The House of Representatives was poised to vote on the Build Back Better Act, the $1.9 trillion social spending and climate package that is a centerpiece of President Joe Biden’s agenda.
The vote was delayed as House Minority Leader Kevin McCarthy, leading the Republican opposition, delivered a speech from the floor that went for more than two hours. He blasted the Democrats for reckless spending, as used his filibuster-like opportunity as an attack on the White House in general.
“America has had enough,” he said.
But Democrats said that they were on the verge of passing badly needed legislation that will expand the social safety in ways that will boost productivity and give a badly needed lifeline to working families.
“We simply cannot go back to the way things were before the pandemic,” said House Majority Leader Steny Hoyer.

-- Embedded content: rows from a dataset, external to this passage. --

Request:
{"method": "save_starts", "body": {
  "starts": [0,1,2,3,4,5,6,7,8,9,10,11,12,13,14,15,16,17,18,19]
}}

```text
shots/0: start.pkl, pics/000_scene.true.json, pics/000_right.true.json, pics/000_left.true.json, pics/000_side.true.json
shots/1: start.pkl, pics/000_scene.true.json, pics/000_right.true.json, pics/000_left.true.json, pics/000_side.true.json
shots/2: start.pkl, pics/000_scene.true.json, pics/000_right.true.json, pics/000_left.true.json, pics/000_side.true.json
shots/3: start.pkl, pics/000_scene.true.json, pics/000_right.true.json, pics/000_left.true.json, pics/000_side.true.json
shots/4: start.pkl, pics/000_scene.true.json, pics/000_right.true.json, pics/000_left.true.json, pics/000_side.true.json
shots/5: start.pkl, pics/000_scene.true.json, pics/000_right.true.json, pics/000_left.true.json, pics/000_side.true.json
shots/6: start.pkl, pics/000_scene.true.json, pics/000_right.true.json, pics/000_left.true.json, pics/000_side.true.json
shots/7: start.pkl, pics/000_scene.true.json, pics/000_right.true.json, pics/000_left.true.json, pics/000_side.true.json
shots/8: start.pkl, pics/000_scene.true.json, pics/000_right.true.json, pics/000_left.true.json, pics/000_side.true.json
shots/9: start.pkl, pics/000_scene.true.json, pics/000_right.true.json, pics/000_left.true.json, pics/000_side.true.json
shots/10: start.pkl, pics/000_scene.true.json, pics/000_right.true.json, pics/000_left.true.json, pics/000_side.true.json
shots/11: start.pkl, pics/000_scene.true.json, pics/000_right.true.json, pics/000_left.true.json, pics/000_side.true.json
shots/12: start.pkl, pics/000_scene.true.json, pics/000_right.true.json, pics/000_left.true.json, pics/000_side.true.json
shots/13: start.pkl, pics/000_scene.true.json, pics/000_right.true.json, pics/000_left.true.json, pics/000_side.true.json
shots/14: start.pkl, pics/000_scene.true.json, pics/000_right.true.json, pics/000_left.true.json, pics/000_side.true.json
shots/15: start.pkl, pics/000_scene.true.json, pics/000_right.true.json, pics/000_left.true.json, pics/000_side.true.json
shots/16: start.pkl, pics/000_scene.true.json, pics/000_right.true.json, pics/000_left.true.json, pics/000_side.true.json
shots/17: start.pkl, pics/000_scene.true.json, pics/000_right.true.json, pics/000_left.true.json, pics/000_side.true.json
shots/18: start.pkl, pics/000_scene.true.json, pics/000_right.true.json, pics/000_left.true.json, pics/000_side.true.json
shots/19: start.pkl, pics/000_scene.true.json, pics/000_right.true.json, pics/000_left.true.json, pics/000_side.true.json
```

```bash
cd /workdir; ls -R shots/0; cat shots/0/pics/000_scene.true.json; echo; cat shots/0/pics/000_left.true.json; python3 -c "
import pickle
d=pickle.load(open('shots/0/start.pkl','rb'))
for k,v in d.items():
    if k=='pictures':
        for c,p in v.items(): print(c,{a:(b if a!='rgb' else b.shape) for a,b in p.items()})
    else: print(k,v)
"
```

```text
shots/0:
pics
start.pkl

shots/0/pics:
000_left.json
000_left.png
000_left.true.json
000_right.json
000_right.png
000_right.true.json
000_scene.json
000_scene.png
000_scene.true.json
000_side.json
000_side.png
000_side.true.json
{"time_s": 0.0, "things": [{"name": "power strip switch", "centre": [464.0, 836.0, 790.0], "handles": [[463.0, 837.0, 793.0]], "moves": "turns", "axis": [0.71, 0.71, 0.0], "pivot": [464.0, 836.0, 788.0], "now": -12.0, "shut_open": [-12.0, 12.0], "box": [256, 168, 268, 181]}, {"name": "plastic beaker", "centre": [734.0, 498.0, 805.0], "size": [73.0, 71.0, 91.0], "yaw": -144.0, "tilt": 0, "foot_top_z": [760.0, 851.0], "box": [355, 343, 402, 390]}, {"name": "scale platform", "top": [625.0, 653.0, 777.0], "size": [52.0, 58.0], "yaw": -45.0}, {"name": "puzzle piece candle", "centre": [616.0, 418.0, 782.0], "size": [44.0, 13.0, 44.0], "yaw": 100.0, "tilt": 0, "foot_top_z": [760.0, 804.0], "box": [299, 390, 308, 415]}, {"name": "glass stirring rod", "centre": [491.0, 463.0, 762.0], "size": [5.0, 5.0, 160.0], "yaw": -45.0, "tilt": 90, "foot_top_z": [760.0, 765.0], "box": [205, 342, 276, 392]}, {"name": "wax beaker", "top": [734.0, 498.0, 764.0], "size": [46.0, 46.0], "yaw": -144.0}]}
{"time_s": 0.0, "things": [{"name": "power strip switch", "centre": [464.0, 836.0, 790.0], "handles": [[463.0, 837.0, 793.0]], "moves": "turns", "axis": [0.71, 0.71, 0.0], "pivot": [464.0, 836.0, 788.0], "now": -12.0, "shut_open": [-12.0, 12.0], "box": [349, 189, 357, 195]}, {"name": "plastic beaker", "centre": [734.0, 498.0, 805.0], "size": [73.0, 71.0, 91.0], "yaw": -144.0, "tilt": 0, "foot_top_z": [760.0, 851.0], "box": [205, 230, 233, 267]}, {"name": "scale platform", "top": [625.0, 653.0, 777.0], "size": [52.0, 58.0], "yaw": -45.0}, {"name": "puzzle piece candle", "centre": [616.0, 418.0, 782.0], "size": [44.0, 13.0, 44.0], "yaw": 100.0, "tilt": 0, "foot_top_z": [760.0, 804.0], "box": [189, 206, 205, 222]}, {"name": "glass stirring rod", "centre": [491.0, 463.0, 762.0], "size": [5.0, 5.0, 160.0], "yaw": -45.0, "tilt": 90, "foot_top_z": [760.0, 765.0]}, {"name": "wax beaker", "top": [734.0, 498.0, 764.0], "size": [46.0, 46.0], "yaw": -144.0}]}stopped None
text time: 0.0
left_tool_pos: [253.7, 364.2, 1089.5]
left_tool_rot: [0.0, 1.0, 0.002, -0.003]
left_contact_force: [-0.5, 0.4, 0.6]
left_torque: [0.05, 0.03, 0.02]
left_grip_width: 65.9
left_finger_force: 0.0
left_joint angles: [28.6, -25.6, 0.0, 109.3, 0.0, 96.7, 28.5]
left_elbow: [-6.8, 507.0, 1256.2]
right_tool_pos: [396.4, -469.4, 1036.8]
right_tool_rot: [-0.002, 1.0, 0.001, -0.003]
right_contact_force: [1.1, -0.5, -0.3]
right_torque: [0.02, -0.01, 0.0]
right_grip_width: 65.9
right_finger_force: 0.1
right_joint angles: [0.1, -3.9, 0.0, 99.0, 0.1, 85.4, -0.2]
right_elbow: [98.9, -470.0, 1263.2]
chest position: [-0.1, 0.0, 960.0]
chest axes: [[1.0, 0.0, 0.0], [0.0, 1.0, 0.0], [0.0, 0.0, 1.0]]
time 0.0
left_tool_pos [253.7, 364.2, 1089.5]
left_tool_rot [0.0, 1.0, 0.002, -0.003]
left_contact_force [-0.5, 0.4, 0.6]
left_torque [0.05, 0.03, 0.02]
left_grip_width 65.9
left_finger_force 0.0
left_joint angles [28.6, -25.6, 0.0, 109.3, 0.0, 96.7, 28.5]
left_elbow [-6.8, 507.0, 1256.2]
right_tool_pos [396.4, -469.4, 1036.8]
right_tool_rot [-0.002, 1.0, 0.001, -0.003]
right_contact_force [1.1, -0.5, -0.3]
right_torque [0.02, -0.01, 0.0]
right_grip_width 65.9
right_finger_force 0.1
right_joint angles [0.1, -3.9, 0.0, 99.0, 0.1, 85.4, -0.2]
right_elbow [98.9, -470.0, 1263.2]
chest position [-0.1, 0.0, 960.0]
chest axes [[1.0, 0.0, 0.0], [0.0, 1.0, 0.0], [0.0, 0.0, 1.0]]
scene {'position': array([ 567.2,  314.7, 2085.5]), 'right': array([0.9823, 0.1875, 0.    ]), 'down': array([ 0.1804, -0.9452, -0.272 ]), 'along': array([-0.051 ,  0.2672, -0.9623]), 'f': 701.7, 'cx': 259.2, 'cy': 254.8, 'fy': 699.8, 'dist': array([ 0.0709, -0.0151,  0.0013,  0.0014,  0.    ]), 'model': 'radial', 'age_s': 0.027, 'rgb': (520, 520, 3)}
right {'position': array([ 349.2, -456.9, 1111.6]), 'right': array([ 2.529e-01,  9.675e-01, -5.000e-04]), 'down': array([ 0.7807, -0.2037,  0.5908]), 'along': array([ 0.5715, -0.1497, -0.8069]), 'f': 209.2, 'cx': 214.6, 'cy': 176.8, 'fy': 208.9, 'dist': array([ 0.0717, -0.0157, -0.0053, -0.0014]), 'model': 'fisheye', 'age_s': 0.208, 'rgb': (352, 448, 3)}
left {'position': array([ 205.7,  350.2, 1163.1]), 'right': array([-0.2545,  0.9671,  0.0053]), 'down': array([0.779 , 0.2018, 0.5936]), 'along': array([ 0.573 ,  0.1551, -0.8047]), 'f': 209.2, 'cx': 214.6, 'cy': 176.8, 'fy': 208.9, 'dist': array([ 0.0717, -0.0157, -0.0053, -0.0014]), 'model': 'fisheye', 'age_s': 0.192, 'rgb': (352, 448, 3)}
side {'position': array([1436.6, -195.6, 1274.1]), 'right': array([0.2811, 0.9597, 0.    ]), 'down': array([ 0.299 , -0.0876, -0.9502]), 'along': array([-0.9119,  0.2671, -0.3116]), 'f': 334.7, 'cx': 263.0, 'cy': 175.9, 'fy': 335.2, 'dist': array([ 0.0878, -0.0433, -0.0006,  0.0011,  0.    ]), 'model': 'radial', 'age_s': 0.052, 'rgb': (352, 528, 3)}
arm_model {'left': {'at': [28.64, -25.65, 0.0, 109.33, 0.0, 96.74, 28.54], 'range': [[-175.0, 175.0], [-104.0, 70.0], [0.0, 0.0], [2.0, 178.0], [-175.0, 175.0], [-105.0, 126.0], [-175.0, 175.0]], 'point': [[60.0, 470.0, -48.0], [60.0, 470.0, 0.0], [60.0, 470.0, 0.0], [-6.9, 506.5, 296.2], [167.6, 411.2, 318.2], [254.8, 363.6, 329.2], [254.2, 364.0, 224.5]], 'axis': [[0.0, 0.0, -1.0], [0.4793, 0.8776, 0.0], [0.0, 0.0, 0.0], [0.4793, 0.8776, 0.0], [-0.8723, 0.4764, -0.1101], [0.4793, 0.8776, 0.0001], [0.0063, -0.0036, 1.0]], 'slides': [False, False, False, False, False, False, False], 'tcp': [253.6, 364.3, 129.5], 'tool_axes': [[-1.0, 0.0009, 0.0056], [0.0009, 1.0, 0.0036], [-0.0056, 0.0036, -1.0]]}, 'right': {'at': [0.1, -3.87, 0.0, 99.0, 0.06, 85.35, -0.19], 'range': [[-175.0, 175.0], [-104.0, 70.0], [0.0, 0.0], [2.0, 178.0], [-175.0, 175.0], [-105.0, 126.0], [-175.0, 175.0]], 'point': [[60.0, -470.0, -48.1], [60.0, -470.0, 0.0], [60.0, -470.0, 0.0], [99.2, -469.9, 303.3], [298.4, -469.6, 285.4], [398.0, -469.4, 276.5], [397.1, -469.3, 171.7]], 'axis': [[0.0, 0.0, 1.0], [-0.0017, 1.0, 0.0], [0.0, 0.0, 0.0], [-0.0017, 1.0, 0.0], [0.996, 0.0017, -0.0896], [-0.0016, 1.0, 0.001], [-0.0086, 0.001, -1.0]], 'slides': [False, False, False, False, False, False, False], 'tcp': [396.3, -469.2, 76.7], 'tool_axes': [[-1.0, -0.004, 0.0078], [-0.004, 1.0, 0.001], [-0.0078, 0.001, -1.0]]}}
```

The legislation includes funding for universal pre-K and subsidies for child care, along with an extension of the child tax credit and four weeks of paid family and medical leave. It would expand Medicare to cover hearing benefits, extend Medicaid coverage to four million people, lower prescription drug costs and reduce premiums in the Affordable Care Act, aka Obamacare. It also includes hundreds of billions to combat climate change, with an expansion of tax credits for home solar and clean energy, and other provisions to cut the cost of electric vehicles. An immigration provision would give protection to millions of undocumented immigrants from deportation.
Read the bill’s cost breakdown from the Congressional Budget Office here.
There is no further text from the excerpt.